SVG Diaspora committee holds week of activities
News
December 22, 2011
SVG Diaspora committee holds week of activities

Activities continue today to commemorate the first ever Vincentian Diaspora Day and week of activities, with a reception for all who worked with the Diaspora Committee throughout the past year.{{more}}

The activities are being organized by the Diaspora Committee of St Vincent and the Grenadines and a three member team from the United States, comprising Maxwell Haywood, Maureen King and Sherill-Ann Mason, who arrived in the state last week to celebrate the occasion.

The week of activities began with a church service and radio programme last Sunday, December 18, a day which was designated ‘International Migrants Day’ by the United Nations.
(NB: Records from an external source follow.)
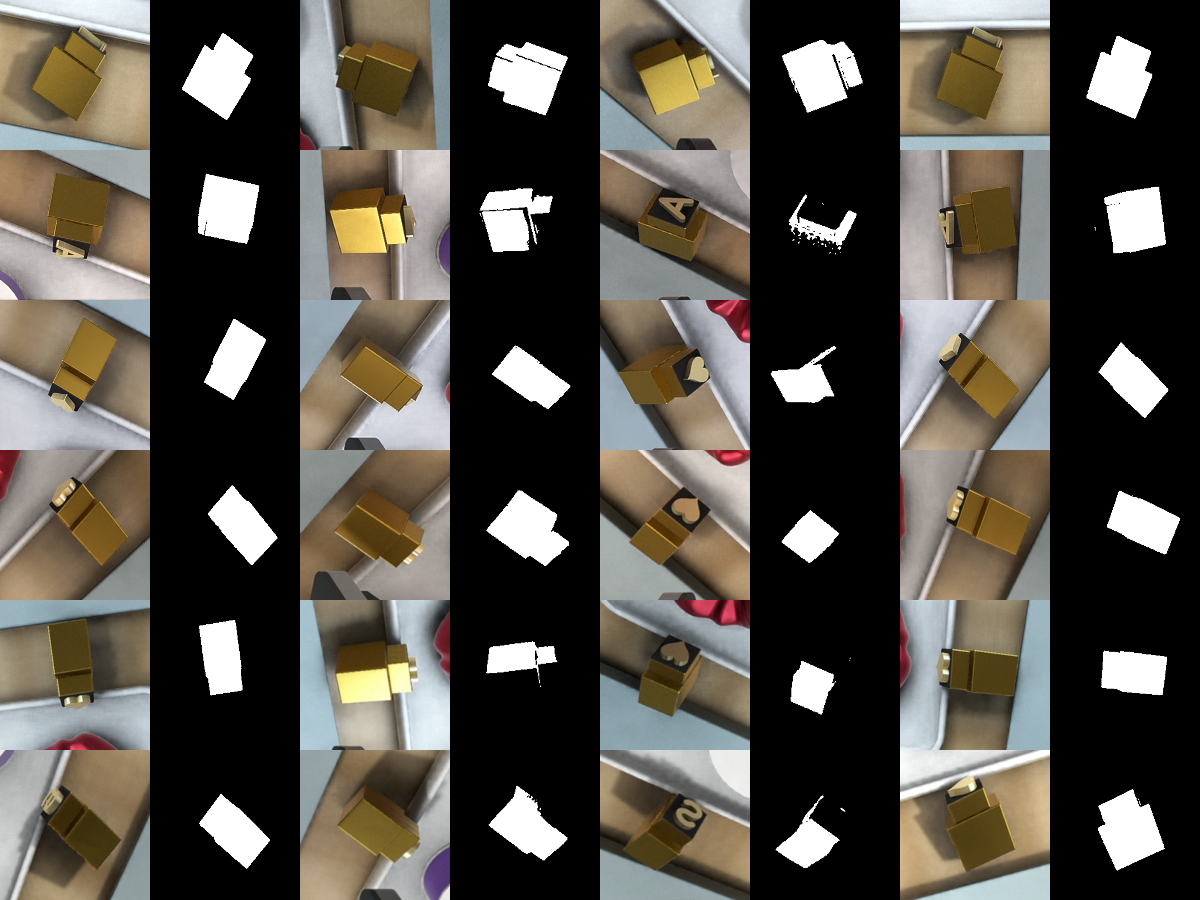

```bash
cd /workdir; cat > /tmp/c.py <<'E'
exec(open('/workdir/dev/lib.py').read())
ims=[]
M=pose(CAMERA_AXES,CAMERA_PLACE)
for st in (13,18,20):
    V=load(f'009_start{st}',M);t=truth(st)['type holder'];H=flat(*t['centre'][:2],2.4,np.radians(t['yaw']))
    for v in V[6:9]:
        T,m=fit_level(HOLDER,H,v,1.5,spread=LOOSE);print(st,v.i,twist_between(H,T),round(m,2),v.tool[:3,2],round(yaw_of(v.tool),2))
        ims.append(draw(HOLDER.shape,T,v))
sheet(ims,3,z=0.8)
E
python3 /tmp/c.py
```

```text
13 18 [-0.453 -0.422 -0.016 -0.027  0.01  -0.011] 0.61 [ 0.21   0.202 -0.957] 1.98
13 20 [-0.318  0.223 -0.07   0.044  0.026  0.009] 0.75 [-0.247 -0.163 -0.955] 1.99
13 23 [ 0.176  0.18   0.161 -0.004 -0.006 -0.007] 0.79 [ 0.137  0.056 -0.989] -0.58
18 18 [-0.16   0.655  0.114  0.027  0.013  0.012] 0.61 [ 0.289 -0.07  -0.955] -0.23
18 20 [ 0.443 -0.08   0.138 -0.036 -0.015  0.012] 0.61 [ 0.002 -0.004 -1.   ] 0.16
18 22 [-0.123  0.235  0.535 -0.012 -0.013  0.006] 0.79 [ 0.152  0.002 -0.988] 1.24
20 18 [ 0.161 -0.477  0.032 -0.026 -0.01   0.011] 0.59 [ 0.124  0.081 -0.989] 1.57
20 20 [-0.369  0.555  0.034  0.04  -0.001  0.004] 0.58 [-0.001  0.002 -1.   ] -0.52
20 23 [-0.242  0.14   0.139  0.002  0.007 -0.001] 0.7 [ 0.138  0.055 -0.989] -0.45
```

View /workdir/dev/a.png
Activities continued on Monday morning with a special Diaspora Nine Mornings activity at Heritage Square.

On Wednesday, the team visited the site of the Argyle International Airport and farmers’ market at North Union, activities referred to as ‘developmental tours’ by Haywood.

The visit by the team was to implement the plans that were set over a year ago to organize the first Vincentian Diaspora Day and subsequently a week of activities, he explained.
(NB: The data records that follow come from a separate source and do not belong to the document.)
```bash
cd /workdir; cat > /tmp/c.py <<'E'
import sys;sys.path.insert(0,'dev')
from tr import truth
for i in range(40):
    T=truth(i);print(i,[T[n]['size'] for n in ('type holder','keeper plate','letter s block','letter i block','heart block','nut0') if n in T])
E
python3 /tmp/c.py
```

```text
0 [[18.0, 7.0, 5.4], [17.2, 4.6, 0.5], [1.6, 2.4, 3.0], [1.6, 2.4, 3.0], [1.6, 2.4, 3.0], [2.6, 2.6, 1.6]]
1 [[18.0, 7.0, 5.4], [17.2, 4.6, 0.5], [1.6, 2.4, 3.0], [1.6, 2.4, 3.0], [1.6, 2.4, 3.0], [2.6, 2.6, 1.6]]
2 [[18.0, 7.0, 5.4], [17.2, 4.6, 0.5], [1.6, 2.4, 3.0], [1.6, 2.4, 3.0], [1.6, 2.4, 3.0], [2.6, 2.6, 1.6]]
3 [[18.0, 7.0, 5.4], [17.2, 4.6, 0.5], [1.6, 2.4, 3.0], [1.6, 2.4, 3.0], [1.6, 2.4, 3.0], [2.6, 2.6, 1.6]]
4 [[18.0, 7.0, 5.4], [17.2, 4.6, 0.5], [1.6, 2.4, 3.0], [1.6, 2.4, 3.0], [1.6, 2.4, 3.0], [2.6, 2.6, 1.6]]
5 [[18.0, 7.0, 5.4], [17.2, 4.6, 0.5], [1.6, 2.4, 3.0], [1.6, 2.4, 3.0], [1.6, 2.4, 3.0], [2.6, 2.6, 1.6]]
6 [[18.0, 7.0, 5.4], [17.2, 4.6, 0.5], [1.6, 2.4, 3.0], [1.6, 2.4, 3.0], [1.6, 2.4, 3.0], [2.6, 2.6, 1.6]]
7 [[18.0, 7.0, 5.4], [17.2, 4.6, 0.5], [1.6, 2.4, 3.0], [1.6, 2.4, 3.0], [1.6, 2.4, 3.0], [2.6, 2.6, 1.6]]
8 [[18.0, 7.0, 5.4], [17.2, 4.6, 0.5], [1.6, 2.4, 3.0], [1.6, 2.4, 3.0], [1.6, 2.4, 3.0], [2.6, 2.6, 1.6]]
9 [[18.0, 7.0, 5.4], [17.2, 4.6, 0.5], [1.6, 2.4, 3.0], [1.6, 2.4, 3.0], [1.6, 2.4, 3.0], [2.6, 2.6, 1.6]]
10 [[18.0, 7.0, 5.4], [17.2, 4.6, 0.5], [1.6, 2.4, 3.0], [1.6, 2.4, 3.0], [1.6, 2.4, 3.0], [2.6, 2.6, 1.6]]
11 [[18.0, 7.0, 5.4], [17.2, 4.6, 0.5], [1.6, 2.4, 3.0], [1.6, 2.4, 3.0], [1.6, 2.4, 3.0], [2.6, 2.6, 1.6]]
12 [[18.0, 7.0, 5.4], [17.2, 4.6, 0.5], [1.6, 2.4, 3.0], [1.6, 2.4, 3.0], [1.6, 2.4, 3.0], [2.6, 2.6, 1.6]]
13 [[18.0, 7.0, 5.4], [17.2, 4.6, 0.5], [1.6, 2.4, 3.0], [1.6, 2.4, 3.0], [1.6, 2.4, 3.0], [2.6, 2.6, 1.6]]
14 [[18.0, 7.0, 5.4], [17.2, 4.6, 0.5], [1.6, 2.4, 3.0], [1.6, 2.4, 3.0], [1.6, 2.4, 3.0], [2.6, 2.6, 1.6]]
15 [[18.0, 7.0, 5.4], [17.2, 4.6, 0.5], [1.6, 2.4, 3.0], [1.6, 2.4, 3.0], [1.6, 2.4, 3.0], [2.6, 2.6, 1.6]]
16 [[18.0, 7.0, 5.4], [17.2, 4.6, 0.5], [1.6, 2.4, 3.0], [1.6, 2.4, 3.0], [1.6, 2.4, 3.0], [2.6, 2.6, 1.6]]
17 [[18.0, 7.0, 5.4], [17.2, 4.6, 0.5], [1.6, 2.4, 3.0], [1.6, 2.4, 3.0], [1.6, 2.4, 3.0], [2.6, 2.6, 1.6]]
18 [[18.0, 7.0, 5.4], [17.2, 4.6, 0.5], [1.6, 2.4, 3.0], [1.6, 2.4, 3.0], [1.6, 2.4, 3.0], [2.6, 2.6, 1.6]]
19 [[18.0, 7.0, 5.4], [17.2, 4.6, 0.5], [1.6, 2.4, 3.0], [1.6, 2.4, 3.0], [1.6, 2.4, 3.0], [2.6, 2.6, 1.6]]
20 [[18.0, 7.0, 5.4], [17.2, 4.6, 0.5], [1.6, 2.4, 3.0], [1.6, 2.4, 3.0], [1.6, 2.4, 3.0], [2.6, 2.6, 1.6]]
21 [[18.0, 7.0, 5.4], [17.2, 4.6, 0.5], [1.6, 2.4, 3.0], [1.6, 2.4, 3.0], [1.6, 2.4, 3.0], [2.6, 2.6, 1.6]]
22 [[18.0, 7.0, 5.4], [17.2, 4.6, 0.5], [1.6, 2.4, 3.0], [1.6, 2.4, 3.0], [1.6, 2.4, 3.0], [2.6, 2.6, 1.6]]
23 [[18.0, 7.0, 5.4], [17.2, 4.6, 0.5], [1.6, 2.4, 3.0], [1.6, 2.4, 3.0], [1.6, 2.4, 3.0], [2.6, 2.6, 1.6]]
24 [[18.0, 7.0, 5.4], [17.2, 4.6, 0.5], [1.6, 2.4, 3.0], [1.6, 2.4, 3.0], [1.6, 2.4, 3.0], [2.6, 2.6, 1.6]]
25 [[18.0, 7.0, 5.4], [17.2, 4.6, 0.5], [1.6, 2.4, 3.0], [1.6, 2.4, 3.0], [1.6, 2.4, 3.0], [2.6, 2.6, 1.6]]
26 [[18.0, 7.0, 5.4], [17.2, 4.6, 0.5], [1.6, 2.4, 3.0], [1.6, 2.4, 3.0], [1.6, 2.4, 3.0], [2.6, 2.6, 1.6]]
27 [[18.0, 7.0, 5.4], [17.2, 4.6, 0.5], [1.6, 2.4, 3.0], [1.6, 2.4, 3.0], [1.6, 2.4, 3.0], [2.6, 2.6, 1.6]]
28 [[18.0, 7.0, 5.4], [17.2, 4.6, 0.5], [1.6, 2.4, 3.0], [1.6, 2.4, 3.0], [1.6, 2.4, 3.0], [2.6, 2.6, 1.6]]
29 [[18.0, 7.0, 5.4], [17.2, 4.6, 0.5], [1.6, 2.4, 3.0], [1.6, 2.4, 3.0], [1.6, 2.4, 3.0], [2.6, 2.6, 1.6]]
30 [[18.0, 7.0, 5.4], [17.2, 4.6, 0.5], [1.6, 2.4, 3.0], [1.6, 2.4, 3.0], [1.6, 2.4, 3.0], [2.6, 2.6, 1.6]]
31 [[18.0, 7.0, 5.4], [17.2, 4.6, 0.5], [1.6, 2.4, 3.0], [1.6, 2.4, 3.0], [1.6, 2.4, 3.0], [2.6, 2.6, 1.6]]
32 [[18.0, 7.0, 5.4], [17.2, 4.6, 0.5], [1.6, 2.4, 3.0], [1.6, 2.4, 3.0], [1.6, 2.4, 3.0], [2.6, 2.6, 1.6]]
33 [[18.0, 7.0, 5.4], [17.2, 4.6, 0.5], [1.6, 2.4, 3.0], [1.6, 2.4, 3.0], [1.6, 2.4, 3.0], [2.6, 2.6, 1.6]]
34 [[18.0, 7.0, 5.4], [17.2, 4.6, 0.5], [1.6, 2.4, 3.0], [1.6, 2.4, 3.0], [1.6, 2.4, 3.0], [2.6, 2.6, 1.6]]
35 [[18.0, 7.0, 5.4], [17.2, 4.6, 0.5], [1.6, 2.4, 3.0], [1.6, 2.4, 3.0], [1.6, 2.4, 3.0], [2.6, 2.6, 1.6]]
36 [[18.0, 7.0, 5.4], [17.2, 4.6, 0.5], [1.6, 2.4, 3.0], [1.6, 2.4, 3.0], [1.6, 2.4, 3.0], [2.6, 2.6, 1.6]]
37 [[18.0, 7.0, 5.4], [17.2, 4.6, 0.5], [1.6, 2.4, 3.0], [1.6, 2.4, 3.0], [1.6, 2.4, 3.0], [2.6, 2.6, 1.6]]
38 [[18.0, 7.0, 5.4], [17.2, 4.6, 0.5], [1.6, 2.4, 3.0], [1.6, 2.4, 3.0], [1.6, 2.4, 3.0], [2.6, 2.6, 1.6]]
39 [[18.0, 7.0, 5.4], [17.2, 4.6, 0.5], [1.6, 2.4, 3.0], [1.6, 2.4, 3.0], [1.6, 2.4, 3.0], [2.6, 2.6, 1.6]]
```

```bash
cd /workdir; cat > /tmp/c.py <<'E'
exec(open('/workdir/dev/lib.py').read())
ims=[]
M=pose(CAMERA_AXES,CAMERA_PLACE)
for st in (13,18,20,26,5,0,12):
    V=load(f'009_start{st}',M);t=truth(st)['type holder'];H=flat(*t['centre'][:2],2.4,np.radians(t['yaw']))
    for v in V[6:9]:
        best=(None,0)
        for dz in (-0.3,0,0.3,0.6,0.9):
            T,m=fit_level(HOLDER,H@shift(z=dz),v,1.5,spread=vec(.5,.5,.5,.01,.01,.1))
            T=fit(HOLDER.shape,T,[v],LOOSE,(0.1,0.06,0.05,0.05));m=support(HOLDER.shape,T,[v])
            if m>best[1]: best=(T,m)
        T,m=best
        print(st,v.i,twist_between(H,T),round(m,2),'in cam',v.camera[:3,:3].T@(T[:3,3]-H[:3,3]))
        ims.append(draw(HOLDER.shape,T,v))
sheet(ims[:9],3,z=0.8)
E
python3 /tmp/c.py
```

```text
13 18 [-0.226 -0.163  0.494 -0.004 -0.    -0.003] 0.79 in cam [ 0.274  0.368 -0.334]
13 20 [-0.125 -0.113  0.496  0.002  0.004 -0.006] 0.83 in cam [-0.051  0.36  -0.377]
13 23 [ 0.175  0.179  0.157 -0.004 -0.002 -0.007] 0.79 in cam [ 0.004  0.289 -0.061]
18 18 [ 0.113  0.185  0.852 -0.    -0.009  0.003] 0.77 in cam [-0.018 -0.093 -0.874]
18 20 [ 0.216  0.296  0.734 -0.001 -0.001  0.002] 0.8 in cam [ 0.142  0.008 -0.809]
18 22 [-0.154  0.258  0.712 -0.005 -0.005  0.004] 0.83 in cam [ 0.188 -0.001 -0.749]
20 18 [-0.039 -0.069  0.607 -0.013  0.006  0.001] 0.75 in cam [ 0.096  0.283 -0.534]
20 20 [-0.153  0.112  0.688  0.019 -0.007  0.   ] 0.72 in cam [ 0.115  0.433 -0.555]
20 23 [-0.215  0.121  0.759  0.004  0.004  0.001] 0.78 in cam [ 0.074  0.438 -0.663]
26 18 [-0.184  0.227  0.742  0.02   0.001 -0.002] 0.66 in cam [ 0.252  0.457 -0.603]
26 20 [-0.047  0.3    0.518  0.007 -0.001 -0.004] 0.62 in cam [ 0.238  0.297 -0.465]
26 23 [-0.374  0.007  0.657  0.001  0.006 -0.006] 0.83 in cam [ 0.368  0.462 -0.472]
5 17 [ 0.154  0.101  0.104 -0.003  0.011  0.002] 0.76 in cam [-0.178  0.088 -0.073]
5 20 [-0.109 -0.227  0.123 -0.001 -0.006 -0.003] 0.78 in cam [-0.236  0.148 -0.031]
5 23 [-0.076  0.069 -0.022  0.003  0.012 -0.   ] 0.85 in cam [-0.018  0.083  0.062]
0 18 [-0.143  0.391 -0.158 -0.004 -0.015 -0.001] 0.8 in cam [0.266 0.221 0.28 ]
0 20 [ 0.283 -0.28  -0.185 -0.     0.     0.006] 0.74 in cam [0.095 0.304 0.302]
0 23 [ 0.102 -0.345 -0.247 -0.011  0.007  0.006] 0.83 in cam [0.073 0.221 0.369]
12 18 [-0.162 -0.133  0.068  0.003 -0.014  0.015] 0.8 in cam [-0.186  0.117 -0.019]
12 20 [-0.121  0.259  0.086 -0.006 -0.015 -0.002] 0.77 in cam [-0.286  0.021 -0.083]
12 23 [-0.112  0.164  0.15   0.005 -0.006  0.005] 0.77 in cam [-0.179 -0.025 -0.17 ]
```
“This is to complement the international communities’ decision to make December 18 International Migrants Day,” Haywood told SEARCHLIGHT.

“So we try to kill two birds with one stone by concretizing International Migrants Day to our national context so we called it Diaspora Day – we put our twist to it,” he further explained.

Activities were held simultaneously in New York, he said, with a church service and lecture.

The hope by the end of the visit Haywood explained, is to achieve a deeper awareness by the Vincentian population as to the seriousness and legacies of the contribution of those living abroad and the great potential that exists to strengthen that bond.

“So we are really hoping in nutshell that the social capital that exists, we are hoping that it will be strengthened and gain further root in the ground,” Haywood said.

While relations between the two groups are described as good, Haywood said that there was still some room for improvement.

This is where the Diaspora Committee is expected to fill in some of those gaps, with a series of projects including the development conference which is expected to take place every two years and coming in 2012, round table discussions to provide a space for the relevant people and organizations to come together and discuss the needs of the country and how they can be addressed.

According to Haywood, the strategy adopted by the committee is one that moves away from a welfare approach to one that will strengthen the policy capacity of the country.

“To put things in place in a more sustainable way so in the future, instead of sending down barrels alone we will be sending down things like technology, knowledge, ideas etc,” he said.

Haywood further contended that there already existed institutions in the Diaspora that were already doing good work and that it was not the intention of the Diaspora Committee to copy them.